Готовясь танцевать «Шехеразаду», я читал книги, смотрел эскизы Л. Бакста, фотографии, связанные с «Русскими сезонами» С. П. Дягилева. Сшил себе роскошный костюм, стараясь воспроизвести все его детали, как полагается, включая серьгу в ухе. Как же мне досталось от критиков г. Москвы и Московской области! Мол, как обычно, Цискаридзе решил выделиться, напридумывал невесть что. Мои рассказы о том, что Михаил Фокин танцевал с серьгами, а у Вацлава Нижинского были не только серьги в ушах, но и кольца на руках, только подлили масла в огонь. Но к этому моменту подобные выпады меня уже не задевали. Где-то даже было жаль этих убогих людей, они же книг не читают.
Историческим моментом того сезона стало возвращение Ю. Н. Григоровича в Большой театр. Его пригласили сделать новую редакцию своего «Лебединого озера». Едва Юрий Николаевич успел переступить театральный порог, к нему бросился фотограф Михаил Логвинов, чтобы запечатлеть знаменательное событие. Григорович не появлялся в ГАБТе пять лет. «Ой, Юрий Николаевич, – воскликнул Миша, – как символично я вас встретил у выхода Большого театра!» «Не у выхода, а у входа!» – поправил его Григ.
Началась работа над «Лебединым». Главный вопрос – кто будет танцевать на премьере Одетту-Одиллию – оставался открытым. Никто из ведущих балерин Григоровичу не подходил. Грачёва в декрете, Степаненко шла вторым составом. В конце концов на первый состав выбрали Волочкову. По театру пошла волна возмущения…
Неожиданно Юрий Николаевич вызвал меня и попросил поехать в Лондон, станцевать его «Щелкунчик» с труппой Молдавского театра оперы и балета. Еще сказал: «Знаю, сколько лет ты ждешь Принца в „Лебедином озере“. Я тебя очень прошу – станцуй Злого гения? Когда-то я не дал тебе его станцевать, ты ломал счастливый финал балета. Но сейчас финал будет трагический. Обещаю, сразу, как только пройдет премьера, ты станцуешь своего Принца. Сам прослежу, чтобы у тебя был спектакль».
Вернувшись из Лондона в Москву, я сразу же уехал в Петербург на I Международный фестиваль балета «Мариинский». Состав исполнителей был очень высокого уровня – звезды Мариинского театра, этуали Парижской оперы. Из Большого театра только я один в приглашенных. На «Вечере советской хореографии» исполняли: сюиту из «Гаянэ», II акт «Легенды о любви», где я танцевал Ферхада, и специально восстановленный III акт «Лауренсии».

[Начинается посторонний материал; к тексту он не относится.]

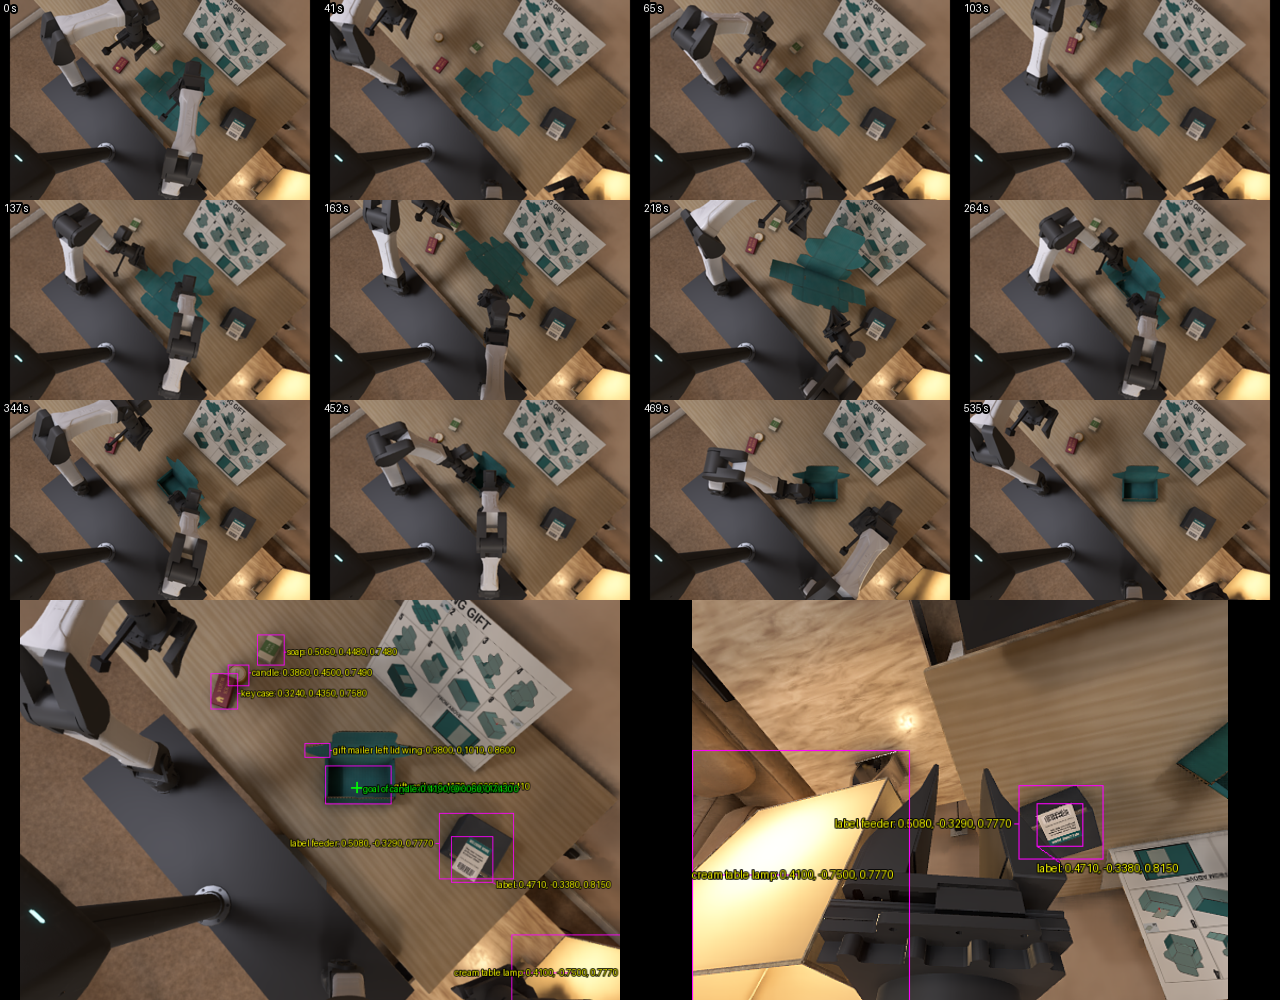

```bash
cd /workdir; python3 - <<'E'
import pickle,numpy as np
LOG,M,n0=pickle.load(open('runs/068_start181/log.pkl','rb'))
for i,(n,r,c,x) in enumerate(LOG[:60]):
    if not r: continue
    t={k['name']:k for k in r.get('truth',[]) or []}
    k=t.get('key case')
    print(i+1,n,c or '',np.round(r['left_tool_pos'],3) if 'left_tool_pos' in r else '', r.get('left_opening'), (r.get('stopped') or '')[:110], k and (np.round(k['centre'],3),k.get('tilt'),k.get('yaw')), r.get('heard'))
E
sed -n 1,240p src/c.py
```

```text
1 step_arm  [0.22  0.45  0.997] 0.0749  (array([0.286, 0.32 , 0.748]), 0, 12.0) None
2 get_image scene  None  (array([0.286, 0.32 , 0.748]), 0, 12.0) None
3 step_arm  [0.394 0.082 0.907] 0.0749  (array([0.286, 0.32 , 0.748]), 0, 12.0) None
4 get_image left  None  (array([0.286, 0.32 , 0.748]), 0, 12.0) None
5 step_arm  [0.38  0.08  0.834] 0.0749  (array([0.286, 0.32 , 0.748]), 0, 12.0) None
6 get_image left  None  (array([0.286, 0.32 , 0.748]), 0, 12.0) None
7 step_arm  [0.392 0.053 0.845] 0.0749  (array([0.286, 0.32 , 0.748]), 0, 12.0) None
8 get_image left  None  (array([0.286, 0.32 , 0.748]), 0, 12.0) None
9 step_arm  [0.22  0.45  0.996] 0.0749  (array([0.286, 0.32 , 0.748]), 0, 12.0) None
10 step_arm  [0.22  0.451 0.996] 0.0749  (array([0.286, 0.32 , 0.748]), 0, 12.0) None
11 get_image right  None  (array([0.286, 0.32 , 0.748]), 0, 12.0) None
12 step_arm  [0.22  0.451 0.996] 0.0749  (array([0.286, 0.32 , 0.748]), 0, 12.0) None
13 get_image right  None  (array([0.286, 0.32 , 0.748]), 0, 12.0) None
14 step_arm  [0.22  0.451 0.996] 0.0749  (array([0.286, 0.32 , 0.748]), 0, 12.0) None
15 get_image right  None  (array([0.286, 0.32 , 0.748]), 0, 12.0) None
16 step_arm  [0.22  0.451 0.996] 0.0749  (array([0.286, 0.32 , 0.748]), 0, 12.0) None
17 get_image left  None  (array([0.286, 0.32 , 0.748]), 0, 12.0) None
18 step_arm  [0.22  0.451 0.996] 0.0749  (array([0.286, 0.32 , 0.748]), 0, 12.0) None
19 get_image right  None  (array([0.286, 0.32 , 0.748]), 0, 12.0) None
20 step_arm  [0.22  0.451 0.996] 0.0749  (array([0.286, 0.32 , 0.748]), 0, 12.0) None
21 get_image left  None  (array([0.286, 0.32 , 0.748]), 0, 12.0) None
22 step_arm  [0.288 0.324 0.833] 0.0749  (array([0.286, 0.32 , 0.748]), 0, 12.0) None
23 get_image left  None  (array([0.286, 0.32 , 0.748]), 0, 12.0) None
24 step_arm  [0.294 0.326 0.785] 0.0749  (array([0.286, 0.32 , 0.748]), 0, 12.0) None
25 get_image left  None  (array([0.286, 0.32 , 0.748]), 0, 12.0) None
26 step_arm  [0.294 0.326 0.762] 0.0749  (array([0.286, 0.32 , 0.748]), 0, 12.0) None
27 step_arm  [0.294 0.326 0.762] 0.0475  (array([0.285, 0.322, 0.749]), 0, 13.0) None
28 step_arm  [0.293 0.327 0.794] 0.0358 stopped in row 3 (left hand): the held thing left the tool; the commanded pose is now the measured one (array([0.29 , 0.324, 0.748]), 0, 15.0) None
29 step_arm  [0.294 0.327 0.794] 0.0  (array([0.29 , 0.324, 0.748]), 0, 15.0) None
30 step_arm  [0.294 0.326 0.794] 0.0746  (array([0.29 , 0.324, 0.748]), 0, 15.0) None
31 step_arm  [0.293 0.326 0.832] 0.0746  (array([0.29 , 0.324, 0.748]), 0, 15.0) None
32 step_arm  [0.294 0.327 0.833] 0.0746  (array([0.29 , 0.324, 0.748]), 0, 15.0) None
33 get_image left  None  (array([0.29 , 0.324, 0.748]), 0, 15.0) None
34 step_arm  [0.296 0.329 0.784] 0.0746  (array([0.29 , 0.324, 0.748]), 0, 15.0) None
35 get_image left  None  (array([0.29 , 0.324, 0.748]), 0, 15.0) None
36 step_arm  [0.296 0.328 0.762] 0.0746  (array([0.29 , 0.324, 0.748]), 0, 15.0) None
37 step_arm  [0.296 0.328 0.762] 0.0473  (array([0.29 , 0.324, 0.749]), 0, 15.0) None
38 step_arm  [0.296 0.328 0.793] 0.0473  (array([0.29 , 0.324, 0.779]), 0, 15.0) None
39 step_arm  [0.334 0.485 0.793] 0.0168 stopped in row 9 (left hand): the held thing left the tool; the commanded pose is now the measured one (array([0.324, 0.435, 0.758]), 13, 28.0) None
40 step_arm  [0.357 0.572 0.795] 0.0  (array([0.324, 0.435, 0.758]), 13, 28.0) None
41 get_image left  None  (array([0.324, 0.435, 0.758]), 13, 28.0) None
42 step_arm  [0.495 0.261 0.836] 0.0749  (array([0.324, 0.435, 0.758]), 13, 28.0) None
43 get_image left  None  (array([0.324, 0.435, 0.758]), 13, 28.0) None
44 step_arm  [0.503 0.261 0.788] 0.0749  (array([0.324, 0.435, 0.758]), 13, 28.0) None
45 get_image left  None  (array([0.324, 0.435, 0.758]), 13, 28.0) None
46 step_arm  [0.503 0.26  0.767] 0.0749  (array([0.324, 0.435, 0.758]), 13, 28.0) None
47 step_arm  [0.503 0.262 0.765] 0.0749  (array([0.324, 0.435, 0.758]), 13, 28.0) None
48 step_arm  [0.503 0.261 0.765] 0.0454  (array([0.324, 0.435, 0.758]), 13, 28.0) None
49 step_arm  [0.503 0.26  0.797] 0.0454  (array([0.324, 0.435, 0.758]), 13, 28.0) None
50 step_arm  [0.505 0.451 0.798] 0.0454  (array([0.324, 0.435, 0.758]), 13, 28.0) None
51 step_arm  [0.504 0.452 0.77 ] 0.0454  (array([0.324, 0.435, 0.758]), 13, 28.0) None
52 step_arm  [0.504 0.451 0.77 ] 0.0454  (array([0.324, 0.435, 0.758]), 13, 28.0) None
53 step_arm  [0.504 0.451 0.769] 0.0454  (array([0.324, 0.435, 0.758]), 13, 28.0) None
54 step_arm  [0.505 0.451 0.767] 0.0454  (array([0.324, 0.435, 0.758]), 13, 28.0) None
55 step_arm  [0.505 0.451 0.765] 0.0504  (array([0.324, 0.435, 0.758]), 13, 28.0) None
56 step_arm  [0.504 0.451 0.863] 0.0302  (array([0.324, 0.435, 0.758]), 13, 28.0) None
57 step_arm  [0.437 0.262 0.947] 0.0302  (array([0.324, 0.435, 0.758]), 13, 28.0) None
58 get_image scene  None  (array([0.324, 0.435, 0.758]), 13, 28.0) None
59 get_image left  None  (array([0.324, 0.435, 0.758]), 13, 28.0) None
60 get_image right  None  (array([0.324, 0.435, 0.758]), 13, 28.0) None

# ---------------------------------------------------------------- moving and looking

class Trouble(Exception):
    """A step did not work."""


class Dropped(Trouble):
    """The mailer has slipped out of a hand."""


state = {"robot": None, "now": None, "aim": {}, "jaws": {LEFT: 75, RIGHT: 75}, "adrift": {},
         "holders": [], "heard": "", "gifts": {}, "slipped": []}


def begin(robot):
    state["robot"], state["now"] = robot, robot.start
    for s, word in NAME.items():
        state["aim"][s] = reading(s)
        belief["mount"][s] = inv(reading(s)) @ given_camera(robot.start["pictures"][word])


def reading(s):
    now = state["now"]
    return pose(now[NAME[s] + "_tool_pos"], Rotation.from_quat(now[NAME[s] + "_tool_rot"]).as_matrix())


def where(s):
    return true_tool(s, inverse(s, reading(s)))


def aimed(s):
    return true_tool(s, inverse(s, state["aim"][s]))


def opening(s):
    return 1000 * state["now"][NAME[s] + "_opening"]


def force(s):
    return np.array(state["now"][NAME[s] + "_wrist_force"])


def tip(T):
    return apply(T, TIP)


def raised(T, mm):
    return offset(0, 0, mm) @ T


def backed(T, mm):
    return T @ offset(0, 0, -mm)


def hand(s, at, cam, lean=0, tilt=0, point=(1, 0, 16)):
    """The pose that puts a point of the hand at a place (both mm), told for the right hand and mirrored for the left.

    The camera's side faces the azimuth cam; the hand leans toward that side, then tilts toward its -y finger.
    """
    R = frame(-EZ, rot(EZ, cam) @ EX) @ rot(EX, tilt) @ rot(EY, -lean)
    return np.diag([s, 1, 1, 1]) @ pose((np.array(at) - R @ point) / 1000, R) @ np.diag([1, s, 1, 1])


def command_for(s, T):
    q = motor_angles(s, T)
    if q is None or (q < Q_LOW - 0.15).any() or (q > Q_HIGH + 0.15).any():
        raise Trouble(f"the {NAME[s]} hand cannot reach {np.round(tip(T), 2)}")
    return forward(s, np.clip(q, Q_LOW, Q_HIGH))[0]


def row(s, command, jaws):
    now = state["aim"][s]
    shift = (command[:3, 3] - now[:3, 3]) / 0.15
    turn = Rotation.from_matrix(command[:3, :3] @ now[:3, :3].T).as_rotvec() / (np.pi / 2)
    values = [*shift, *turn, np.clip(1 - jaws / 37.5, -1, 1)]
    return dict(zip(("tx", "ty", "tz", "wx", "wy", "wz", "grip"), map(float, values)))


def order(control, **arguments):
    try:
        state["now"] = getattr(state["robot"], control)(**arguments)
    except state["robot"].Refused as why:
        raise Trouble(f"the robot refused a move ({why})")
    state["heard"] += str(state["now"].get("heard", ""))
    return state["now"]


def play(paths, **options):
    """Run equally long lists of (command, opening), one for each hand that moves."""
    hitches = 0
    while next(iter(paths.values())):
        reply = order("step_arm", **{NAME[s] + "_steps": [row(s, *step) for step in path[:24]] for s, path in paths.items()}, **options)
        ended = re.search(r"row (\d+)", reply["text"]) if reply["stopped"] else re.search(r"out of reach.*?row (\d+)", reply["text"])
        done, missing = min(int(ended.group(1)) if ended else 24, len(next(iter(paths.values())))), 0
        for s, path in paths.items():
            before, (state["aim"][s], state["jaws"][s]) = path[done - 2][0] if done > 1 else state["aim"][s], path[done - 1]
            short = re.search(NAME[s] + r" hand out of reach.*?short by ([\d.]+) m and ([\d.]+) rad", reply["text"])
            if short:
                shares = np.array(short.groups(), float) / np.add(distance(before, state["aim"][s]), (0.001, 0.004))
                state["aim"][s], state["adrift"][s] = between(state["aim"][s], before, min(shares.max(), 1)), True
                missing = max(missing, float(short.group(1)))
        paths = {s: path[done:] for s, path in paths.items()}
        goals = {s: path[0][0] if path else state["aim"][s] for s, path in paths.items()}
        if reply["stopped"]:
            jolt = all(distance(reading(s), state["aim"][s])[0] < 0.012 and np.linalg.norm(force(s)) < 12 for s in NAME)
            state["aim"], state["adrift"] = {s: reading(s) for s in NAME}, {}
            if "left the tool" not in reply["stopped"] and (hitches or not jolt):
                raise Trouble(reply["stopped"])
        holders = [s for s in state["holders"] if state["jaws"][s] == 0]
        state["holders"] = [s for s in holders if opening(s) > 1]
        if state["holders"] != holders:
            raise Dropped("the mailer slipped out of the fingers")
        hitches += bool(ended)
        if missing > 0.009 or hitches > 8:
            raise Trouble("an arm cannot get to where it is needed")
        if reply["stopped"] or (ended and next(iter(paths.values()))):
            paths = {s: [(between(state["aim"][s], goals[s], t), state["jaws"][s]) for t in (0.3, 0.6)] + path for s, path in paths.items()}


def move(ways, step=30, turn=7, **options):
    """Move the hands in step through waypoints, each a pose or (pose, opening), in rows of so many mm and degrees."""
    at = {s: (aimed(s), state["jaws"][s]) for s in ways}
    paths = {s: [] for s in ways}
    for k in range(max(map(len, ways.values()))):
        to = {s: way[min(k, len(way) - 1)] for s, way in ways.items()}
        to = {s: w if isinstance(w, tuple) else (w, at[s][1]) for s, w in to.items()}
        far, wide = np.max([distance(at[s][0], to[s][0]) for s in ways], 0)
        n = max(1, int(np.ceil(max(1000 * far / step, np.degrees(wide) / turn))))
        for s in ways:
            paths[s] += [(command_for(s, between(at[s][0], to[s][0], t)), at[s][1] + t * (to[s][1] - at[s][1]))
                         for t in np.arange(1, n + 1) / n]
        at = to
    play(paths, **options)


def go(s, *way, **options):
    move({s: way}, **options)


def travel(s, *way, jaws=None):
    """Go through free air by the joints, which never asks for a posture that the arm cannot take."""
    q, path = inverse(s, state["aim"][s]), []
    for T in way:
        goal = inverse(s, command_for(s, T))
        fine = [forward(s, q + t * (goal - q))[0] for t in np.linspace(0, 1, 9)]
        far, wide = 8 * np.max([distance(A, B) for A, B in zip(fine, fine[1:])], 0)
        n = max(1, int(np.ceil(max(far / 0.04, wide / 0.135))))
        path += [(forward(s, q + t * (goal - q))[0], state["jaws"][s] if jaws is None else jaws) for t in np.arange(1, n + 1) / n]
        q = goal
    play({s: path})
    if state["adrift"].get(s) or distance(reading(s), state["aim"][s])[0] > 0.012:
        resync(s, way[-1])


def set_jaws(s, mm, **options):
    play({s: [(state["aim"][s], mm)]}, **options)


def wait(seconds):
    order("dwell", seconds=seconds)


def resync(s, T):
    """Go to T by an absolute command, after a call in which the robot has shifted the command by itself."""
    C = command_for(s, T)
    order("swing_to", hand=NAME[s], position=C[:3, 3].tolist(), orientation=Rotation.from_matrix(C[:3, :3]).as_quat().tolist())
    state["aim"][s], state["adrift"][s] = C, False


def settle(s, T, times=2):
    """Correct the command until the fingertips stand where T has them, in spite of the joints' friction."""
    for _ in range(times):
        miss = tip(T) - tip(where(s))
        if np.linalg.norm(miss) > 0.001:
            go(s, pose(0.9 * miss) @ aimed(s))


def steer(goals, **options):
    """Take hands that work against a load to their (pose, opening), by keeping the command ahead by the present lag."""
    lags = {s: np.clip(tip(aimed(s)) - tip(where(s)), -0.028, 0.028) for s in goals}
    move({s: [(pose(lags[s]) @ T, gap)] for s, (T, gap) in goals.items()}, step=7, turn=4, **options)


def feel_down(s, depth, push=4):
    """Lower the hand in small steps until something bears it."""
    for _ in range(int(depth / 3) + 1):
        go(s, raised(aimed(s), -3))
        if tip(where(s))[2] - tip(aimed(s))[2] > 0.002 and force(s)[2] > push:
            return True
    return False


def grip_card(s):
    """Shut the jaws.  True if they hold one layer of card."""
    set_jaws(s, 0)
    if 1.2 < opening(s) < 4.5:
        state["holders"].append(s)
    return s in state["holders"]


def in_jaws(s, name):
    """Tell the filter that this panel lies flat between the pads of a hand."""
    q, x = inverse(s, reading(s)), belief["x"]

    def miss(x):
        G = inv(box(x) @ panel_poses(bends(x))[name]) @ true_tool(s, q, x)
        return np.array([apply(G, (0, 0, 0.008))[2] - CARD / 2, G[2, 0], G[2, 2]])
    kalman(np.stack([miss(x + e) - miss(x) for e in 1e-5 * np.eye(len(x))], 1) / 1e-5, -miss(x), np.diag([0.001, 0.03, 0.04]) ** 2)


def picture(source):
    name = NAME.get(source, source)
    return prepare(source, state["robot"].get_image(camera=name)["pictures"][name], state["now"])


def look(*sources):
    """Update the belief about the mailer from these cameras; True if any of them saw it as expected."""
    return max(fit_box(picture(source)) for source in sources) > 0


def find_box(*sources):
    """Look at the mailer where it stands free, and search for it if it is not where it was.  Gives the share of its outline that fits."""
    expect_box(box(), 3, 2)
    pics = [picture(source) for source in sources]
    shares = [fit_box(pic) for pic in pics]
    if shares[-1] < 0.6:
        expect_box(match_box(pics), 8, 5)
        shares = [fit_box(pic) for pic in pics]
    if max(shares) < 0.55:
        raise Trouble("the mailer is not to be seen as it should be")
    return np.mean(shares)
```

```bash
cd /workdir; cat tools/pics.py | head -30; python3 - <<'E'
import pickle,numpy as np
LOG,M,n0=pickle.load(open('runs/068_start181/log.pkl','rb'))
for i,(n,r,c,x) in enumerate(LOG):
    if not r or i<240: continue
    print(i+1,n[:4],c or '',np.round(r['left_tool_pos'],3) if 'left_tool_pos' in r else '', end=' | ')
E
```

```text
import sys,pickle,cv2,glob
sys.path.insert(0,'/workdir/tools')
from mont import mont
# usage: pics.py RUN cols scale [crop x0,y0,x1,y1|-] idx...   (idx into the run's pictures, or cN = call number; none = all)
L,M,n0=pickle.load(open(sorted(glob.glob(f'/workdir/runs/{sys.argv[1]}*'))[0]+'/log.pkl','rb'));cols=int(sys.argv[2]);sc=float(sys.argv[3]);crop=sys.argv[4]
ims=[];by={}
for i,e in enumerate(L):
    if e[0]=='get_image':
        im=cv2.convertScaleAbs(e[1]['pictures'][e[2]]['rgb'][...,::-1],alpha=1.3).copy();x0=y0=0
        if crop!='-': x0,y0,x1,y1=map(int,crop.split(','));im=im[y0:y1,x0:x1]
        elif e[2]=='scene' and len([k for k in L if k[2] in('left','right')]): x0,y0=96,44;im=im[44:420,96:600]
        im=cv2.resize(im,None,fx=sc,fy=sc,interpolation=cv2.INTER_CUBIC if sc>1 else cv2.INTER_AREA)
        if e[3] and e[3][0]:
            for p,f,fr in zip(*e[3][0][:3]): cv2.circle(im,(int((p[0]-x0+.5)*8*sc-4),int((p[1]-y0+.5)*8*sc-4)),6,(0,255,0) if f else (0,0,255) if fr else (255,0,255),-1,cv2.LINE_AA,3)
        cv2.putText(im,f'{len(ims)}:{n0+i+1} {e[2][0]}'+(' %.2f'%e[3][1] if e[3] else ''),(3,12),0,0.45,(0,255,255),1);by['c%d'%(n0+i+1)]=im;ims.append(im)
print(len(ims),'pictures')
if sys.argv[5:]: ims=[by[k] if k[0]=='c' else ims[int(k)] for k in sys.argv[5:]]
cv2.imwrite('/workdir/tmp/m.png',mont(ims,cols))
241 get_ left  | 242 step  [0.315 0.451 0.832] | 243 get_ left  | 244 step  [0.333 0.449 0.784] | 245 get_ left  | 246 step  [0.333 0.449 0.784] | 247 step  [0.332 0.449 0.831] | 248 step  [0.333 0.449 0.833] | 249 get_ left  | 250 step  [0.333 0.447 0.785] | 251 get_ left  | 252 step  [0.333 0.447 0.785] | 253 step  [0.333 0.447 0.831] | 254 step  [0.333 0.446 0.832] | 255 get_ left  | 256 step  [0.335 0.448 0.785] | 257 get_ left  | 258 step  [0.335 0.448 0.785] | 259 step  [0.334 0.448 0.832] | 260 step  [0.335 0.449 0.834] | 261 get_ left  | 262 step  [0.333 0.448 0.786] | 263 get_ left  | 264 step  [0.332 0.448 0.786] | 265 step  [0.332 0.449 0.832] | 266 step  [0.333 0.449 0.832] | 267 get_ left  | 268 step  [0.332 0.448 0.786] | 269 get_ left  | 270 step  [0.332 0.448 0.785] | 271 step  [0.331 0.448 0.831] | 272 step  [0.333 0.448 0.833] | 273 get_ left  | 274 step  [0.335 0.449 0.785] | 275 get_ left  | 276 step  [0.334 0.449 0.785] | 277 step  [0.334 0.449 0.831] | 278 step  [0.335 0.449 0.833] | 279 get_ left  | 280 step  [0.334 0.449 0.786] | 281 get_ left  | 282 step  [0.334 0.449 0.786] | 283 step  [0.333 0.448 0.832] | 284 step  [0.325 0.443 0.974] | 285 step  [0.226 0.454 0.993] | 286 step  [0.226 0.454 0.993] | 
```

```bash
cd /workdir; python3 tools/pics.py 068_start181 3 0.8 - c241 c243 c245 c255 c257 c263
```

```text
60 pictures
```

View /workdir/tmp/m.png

На репетиции с Абдыевым мы прошли все, кроме круга jeté en tournant. Он мне сто раз повторил: «Колька! Грузин! Ты не понимаешь, ты на спектакле не сделаешь круг!» «Реджеп Маратович, – взвыл я, – прошу, не заставляйте меня, сил нет! Я и мертвым сделаю круг, даже если буду в бессознательном состоянии!» Он опять: «Грузин, ты сдохнешь!» В общем, мы с ним держали пари. Я станцевал все, и «круг» тоже. В антракте Абдыев прибежал на сцену: «Ну, грузин, выиграл! Я никогда такого „круга“ не видел!» В те годы я вообще не понимал тех артистов, которые ждали очереди на сцене, чтобы пробовать круг
Стоило мне появиться в родном театре, как тут же услышал, что, пока я «катался в свое удовольствие», люди тут на репетициях душу отдавали. На меня уже успели Григоровичу нажаловаться. Встретились с ним в зале. Он, весь взъерошенный, спустил на меня собак: «Вы все время ездите, вас все время нет в театре!» Я обомлел: «Юрий Николаевич, вы же меня сами отправили в Лондон, я же не просился!» Через пару дней он поймал меня в коридоре, завел за угол: «Колька, ну ты же знаешь, я должен был покричать для порядка, чтобы они отстали, а то ходят, все время на тебя жалуются». Я покорился: «Ну хорошо, вы кричите, просто я не буду обращать внимания, не буду расстраиваться». На том и порешили.